Peter Jonker, SRON & CfA
C. Bassa (Machester Univ), G. Nelemans (Nijmegen Univ) et al.

The Galactic Bulge Survey is a multi-wavelength project aimed at understanding the population of faint X-ray sources towards the Galactic center, though avoiding the Galactic plane itself to avoid the huge extinction and problems caused by crowding. In order to sample the populations sufficiently, the total survey area will be 12square degrees. It consists of 2ks-long Chandra observations and optical Blanco images down to r' = 24. Thus far, the optical data is complete and the Chandra data covering 8.4 square degrees have revealed ~1350 X-ray sources.

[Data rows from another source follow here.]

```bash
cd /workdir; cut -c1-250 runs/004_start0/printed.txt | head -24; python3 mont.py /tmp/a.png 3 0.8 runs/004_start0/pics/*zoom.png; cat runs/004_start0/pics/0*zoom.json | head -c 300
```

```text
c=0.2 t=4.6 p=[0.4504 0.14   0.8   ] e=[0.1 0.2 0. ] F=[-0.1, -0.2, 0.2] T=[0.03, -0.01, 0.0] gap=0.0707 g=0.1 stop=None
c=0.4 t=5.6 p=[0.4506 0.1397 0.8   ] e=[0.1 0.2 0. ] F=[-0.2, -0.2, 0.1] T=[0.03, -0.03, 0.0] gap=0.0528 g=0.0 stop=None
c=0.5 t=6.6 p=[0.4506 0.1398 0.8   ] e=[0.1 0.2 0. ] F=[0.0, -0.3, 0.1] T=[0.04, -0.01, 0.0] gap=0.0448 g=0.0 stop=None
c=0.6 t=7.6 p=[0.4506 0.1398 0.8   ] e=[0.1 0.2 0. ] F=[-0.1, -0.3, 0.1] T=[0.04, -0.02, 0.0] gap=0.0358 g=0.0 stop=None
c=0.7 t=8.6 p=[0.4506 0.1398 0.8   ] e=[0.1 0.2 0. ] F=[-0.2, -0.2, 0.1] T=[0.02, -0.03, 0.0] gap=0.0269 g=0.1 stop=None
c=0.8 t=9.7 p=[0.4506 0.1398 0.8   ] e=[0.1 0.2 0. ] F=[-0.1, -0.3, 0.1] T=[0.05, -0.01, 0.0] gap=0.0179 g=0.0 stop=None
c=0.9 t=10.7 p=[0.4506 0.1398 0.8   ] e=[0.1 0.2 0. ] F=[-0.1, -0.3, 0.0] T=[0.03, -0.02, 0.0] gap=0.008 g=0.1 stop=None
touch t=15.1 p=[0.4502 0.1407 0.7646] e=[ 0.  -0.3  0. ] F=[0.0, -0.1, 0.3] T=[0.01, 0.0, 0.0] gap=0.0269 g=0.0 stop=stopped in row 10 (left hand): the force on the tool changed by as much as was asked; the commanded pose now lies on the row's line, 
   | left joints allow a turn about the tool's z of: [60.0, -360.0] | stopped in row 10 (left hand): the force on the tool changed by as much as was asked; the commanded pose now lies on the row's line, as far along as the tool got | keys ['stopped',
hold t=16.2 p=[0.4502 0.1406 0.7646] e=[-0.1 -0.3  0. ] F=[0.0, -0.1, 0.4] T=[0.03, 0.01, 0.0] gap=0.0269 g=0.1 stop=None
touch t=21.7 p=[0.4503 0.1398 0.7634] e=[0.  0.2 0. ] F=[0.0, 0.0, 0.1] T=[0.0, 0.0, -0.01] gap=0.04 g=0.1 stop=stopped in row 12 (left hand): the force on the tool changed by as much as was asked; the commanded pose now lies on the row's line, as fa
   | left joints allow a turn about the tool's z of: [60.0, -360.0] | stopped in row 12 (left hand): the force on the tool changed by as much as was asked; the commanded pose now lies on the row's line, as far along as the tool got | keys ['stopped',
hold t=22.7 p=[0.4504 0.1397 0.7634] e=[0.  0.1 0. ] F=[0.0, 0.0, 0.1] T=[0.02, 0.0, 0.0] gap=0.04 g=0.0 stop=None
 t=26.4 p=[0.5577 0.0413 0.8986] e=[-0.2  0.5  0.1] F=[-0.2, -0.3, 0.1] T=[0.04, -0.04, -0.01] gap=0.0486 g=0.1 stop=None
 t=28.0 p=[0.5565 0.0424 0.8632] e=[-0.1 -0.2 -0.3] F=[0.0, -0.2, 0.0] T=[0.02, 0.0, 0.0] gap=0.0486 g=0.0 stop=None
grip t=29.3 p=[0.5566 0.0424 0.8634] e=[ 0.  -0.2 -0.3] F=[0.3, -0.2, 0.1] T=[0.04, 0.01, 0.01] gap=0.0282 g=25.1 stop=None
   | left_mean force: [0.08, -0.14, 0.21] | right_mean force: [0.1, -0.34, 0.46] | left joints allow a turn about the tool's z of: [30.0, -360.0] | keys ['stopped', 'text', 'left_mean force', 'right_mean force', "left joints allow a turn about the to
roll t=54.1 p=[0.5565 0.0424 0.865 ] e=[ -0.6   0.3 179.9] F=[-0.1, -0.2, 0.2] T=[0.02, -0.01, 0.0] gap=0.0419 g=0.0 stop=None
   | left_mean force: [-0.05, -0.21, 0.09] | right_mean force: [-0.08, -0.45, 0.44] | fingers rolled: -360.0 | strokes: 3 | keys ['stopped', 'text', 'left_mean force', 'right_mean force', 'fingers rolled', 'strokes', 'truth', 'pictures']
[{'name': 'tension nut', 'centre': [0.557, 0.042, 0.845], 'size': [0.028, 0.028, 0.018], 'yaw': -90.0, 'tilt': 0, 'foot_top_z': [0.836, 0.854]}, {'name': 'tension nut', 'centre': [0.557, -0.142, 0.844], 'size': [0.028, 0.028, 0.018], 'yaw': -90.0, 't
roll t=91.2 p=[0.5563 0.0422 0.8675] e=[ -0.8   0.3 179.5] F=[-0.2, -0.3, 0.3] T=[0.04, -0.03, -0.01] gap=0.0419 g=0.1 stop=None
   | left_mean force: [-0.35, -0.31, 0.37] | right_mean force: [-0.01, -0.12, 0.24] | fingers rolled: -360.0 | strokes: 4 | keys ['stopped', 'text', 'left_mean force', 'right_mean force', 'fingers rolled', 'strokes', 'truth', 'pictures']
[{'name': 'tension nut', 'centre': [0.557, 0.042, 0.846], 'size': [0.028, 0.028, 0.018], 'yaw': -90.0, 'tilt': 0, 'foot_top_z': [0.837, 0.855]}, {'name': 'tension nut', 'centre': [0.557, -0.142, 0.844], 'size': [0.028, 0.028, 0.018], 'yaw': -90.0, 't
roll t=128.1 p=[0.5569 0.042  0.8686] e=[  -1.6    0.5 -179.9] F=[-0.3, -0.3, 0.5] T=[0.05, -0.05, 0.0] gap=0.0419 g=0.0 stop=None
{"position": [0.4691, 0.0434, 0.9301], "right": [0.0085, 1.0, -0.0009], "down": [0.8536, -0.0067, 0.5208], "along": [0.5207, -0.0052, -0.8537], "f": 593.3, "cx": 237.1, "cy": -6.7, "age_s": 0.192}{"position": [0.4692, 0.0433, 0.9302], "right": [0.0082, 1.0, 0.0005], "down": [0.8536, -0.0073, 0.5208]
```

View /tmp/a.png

For ~1000 sources we have discovered counterparts on our optical Blanco images. A fraction of ~20 per cent of these are expected to be interloper stars. The plethora of faint X-ray sources will be compared to detailed population models in order to constrain binary evolution models, especially the common envelope phase, by way of number counts. We are using optical to X-ray flux ratios, optical and X-ray colours and follow-up optical spectroscopy of the detected optical counterparts to classify all sources. We expect to find several quiescent and eclipsing neutron star and black hole LMXBs. These will be used for detailed neutron star and black hole mass measurements. Mass measuremetns are vital for studies of the neutron star equation of state and supernova modelling. Lastly, we will use the distribution of (quiescent) LMXBs to test if LMXB formation requires a kick imparted on the compact object or not as the apparent asymmetry in the Galactic distribution of LMXBs suggests. We will present the first results, and first surprises, of our optical and Chandra observations and the multi-wavelength follow-up of these Chandra X-ray discovered sources.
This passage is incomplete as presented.